If you live in the Twin Cities, you know about this cake, the Chocolate Turtle Cake. It’s a classic from Cafe Latte, and here is what the finished cake looks like. We’ll see what happens when I try it! The recipe was printed in the paper after it was featured on the cover of Midwest Living Magazine. We made it to celebrate a graduation.
A printable recipe is available below, and the following are photo’s of the my process, and a couple of things to watch out for if you attempt this most wonderful cake.
Prep your pans with Pam and parchment paper so they will release easily.
Combine wet ingredients minus the coffee, then combine dry ingredients.
Mix the two bowls of ingredients together, add the hot coffee and pour into prepared pans.
Bake for 25 minutes at 350 degrees, or until inserted toothpick comes out clean. You can see I had little hills form on the tops of each of my cakes. I’ll have to research how to avoid that effect, as the 3 layers are not even and won’t stack well. Rats.
When the cakes are cooled for 10 minutes they can be turned out onto wire racks to finish cooling. I left mine in the pans overnight covered with a dish cloth.
Time to make the frosting. Simply mix the sugar and milk in a sauce pan, add the butter and bring the mixture to a boil. Remove from heat and add the chocolate chips, whisking till smooth. I let the chocolate cool considerably before frosting and just whisked it smooth again when a ‘crust’ appeared on the top.
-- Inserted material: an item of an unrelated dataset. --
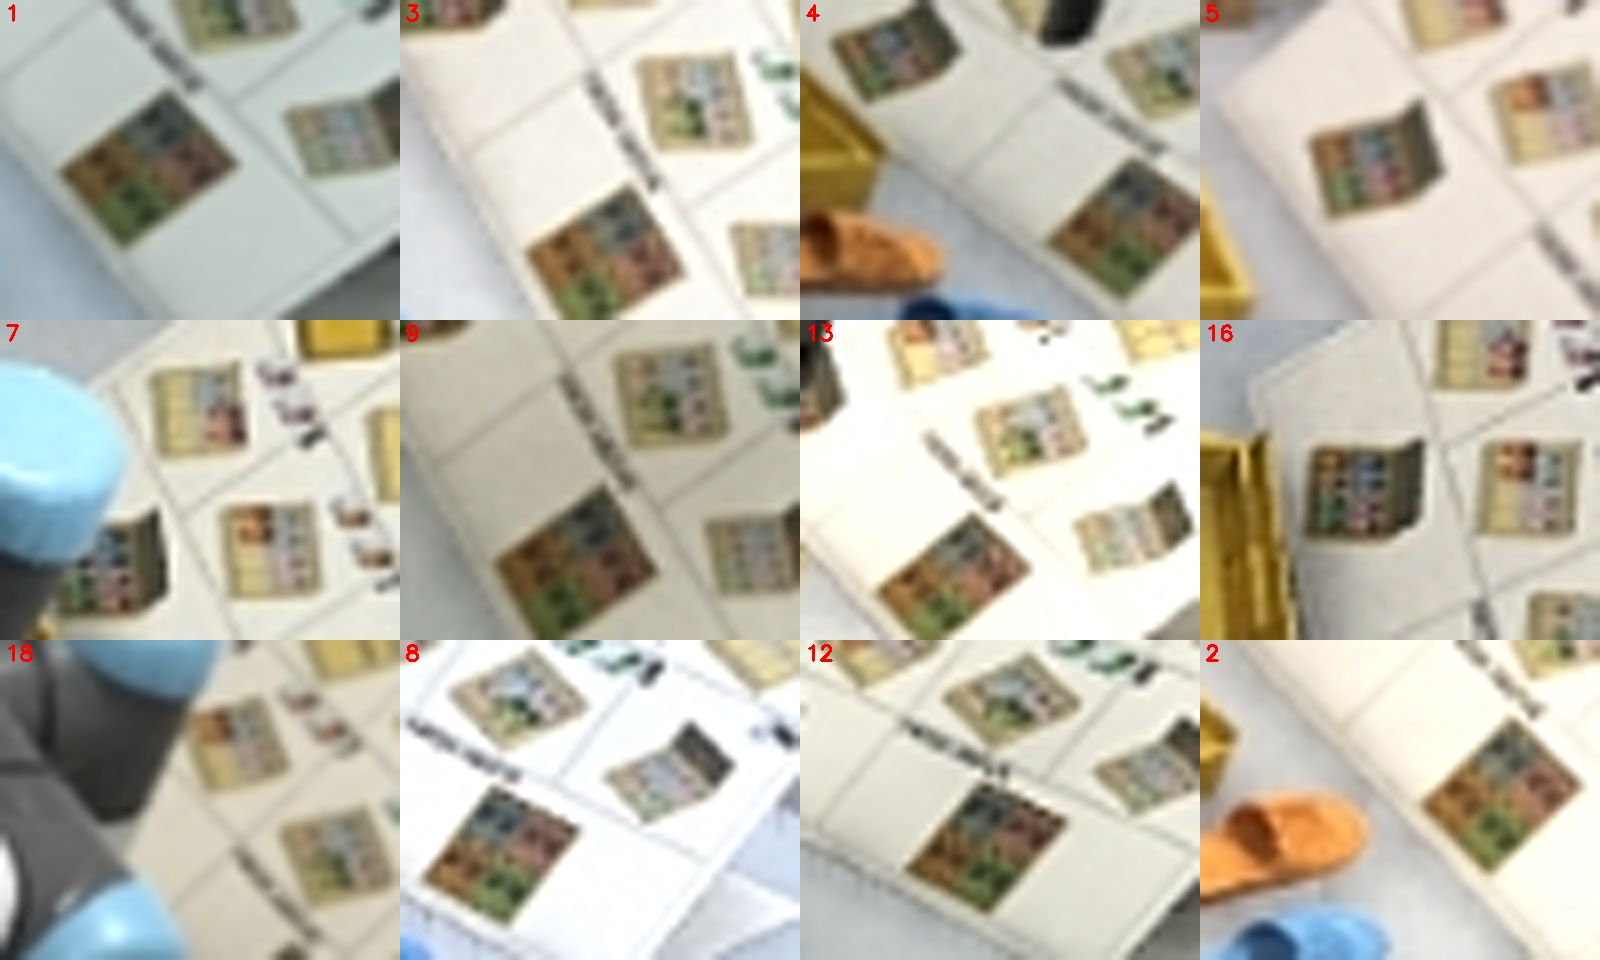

There probably is an art form to layering cakes with frosting, but I don’t yet know what it is, although I have a few idea’s now of what not to do.
After toasting the pecans it’s time to assemble the cake.
Place one of the cooled cake layers, top side down on a cake plate. Spread with 1/3 of the frosting, pushing it out gently from the edges to make a petal effect. Sprinkle with 1/2 cup pecans and drizzle with caramel.
Repeat procedure with second layer.
Add the final layer top side up and finish with frosting, pecans and caramel. Now this is where I had a little problem. Remember that the cakes were not even, but had little hills in the middle? Well, when stacked together they created a large hill, and with the heavy frosting, the top layer of the cake began to slide off. I had a mudslide on my hands! I quickly placed three wooden skewers through the layers, but the cake was so tender that it wouldn’t hold together. I grabbed for the tin foil and made a wall around the backside of the cake and put it quickly into the refrigerator. If it continued to collapse under it’s own weight I was going to serve it anyway spooned into bowls, warmed and with a scoop of vanilla. There was no way I was giving up. Well, the cooling in the refrigerator did the trick and saved the day and no one even complained about getting a mud-slide piece.
- 1 Egg
- 2/3 cup Vegetable oil
- 1 cup Buttermilk
- 2 cups Flour
- 1 3/4 cups Sugar
- 1/2 cup Cocoa
- 1 tsp. Salt
- 1 tbsp. Baking soda
- 1 cup Hot coffee
- 1/2 cup Milk
- 1 cup Sugar
- 6 T. Butter
- 2 cups Semisweet Chocolate Chips
- 3/4 cup Caramel
- 1-1/2 cups Toasted Pecans
- Preheat oven to 350 degrees, and prepare pans with oil and parchment paper.
- Mix together the egg, oil and buttermilk.
- In a separate bowl mix the flour, sugar, cocoa, salt and baking soda.
- Gradually mix the wet and dry ingredients together and add the coffee.
- Pour the batter evenly into the 3 pans and bake for 25 minutes or until toothpick comes out clean.
- Let the cakes cool for 10 minutes and turn them out onto a wire rack.
- Mix sugar and milk in saucepan, add butter and bring to a boil.
- Remove from heat and add chocolate chips, whisking until smooth. If frosting is too thick , add 1 or 2 teaspoons hot coffee.
- To Assemble:
- Place one cooled cake layer, top-side down on a cake plate. Spread with 1/3 of the frosting, pushing it out gently from edges to made a petal effect. Sprinkle with 1/2 cup pecans and drizzle with 1/4 cup caramel. Repeat with second layer. Add the third layer top-side up and repeat frosting, pecans and caramel topping.